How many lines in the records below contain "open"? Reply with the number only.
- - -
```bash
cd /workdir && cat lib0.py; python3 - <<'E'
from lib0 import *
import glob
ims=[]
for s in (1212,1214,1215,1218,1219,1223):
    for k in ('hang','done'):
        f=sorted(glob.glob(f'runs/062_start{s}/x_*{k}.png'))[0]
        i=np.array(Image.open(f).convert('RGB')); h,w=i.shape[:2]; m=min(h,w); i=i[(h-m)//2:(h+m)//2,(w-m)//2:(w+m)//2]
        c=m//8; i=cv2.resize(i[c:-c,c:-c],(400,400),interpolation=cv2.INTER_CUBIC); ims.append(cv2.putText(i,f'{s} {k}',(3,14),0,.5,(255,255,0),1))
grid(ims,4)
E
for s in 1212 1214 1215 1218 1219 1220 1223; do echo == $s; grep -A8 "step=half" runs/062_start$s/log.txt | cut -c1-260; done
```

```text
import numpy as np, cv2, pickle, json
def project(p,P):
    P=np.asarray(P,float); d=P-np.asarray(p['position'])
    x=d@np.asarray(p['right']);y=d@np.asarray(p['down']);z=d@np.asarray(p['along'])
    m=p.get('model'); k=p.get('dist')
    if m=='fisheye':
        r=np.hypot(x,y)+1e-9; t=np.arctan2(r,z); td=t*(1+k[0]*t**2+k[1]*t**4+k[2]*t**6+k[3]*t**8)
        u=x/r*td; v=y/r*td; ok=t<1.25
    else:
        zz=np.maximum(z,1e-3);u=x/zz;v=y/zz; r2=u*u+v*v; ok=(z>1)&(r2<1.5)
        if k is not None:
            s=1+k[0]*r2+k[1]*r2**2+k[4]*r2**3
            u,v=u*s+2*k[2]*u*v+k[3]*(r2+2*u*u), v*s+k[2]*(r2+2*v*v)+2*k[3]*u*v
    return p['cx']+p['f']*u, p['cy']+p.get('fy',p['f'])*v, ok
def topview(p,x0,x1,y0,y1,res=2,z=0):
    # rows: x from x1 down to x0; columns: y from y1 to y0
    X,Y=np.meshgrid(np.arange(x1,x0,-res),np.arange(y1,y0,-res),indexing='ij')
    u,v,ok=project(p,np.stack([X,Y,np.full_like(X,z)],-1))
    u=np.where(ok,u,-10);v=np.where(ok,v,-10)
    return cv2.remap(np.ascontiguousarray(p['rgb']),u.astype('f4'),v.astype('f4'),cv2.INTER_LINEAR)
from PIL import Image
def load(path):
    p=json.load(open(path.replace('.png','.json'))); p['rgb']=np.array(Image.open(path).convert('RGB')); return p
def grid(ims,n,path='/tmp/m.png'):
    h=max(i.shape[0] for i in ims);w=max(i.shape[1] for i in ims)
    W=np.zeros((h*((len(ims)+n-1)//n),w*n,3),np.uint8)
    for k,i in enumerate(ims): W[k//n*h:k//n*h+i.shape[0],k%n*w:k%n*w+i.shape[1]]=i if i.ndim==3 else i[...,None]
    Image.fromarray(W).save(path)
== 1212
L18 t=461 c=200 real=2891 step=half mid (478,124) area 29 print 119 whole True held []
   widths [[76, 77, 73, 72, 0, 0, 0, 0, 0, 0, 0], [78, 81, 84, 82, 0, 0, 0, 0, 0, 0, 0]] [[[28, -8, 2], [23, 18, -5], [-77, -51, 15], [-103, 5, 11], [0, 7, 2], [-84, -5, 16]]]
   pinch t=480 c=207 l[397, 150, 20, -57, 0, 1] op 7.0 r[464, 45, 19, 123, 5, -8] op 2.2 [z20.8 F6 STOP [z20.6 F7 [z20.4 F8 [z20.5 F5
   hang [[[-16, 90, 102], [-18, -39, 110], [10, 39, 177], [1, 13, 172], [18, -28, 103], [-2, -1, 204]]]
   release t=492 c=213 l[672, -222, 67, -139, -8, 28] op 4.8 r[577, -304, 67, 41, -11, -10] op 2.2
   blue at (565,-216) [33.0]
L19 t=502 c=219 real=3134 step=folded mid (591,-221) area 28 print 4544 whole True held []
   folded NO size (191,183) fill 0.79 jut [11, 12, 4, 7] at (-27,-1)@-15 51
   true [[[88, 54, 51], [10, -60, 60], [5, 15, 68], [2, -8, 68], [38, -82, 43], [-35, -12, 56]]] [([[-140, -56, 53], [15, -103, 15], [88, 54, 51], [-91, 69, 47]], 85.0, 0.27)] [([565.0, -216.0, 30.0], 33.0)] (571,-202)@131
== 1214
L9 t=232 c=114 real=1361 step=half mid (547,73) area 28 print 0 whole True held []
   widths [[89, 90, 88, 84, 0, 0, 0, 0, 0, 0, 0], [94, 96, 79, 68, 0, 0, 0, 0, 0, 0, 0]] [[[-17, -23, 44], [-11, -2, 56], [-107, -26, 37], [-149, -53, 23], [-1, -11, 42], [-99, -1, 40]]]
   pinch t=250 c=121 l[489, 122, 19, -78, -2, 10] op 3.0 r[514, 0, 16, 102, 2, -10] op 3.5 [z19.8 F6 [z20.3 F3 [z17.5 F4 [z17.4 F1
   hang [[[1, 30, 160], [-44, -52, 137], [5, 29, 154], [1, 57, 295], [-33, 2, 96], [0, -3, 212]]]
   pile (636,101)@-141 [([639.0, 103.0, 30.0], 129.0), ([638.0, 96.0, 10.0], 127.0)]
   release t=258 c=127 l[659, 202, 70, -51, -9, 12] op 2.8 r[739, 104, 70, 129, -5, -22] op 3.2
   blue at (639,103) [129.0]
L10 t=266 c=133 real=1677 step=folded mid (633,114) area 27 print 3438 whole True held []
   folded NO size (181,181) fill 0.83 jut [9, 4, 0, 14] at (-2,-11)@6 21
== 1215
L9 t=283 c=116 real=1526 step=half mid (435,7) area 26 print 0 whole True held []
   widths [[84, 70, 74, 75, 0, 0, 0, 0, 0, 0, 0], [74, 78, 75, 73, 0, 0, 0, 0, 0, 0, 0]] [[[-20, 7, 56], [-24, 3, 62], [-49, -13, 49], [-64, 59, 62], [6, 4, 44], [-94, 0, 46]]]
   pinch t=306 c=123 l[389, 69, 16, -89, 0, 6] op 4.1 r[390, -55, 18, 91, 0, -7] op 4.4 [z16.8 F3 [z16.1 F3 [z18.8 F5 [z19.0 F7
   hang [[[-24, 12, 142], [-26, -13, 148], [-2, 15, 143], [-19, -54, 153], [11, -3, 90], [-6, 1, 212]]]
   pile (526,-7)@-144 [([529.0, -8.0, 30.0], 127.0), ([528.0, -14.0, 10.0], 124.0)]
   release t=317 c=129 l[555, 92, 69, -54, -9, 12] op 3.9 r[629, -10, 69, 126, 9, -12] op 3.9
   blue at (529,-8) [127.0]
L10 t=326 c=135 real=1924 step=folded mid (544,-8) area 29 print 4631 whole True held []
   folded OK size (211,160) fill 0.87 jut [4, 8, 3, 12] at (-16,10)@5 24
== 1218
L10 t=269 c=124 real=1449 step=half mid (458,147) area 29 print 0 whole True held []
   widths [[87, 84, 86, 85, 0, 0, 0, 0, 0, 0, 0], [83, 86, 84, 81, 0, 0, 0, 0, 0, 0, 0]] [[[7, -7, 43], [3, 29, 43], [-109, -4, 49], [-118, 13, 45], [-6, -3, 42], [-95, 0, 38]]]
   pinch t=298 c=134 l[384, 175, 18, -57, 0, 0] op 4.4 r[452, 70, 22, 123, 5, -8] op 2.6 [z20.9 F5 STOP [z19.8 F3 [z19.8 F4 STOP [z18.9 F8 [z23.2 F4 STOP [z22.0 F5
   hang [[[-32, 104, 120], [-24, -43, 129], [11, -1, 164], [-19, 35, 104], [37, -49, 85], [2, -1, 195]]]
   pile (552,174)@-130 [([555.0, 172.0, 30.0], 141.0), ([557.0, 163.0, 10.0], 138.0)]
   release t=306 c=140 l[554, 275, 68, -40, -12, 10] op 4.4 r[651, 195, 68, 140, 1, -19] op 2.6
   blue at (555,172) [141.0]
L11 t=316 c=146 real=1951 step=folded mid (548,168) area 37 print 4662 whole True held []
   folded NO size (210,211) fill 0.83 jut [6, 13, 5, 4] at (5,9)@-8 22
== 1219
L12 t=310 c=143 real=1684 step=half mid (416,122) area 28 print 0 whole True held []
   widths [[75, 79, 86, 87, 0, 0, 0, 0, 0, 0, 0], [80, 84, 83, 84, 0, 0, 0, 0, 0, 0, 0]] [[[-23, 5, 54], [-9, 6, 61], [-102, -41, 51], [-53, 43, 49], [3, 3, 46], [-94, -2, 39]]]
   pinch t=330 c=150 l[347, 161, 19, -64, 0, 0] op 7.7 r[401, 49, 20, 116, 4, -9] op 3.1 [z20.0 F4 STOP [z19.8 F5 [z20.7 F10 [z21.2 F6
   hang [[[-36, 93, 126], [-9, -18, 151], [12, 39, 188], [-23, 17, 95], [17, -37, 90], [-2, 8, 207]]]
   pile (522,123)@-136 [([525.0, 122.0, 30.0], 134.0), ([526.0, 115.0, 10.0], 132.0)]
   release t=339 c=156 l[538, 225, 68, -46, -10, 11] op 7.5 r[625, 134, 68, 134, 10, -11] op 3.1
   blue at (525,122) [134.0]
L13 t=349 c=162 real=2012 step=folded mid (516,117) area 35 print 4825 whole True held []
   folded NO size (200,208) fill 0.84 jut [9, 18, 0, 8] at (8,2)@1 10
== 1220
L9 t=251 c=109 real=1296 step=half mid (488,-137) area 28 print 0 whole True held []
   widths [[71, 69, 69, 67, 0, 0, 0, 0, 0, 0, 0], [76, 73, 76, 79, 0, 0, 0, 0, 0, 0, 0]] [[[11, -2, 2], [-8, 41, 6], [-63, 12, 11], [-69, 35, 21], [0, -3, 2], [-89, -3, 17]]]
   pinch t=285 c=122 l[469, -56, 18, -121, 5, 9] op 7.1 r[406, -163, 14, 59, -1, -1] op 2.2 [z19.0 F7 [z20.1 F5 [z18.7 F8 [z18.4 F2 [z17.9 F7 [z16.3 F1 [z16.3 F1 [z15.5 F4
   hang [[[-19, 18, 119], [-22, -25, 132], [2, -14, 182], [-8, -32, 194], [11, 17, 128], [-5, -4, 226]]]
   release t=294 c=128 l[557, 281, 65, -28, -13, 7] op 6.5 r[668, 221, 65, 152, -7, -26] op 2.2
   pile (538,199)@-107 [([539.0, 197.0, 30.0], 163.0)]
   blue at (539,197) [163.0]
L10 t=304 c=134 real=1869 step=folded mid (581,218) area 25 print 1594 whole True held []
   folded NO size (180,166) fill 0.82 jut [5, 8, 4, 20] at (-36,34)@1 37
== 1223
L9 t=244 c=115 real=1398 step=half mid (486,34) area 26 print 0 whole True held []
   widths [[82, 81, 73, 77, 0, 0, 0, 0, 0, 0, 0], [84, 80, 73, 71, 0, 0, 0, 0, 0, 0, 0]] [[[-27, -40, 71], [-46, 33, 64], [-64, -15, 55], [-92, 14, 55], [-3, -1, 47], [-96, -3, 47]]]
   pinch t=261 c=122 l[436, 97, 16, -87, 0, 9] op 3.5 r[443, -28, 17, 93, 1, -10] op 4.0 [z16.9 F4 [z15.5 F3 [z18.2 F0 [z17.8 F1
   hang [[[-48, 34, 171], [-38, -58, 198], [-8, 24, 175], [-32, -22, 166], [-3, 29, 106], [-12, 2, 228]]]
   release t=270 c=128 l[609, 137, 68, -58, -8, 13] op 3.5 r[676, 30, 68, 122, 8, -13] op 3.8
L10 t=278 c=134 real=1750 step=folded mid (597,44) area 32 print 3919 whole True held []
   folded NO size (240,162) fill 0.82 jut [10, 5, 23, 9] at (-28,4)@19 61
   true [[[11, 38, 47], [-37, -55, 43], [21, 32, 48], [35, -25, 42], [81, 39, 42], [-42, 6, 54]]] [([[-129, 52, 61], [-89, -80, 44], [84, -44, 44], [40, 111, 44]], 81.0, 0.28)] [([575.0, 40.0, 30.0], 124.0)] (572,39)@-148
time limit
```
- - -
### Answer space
2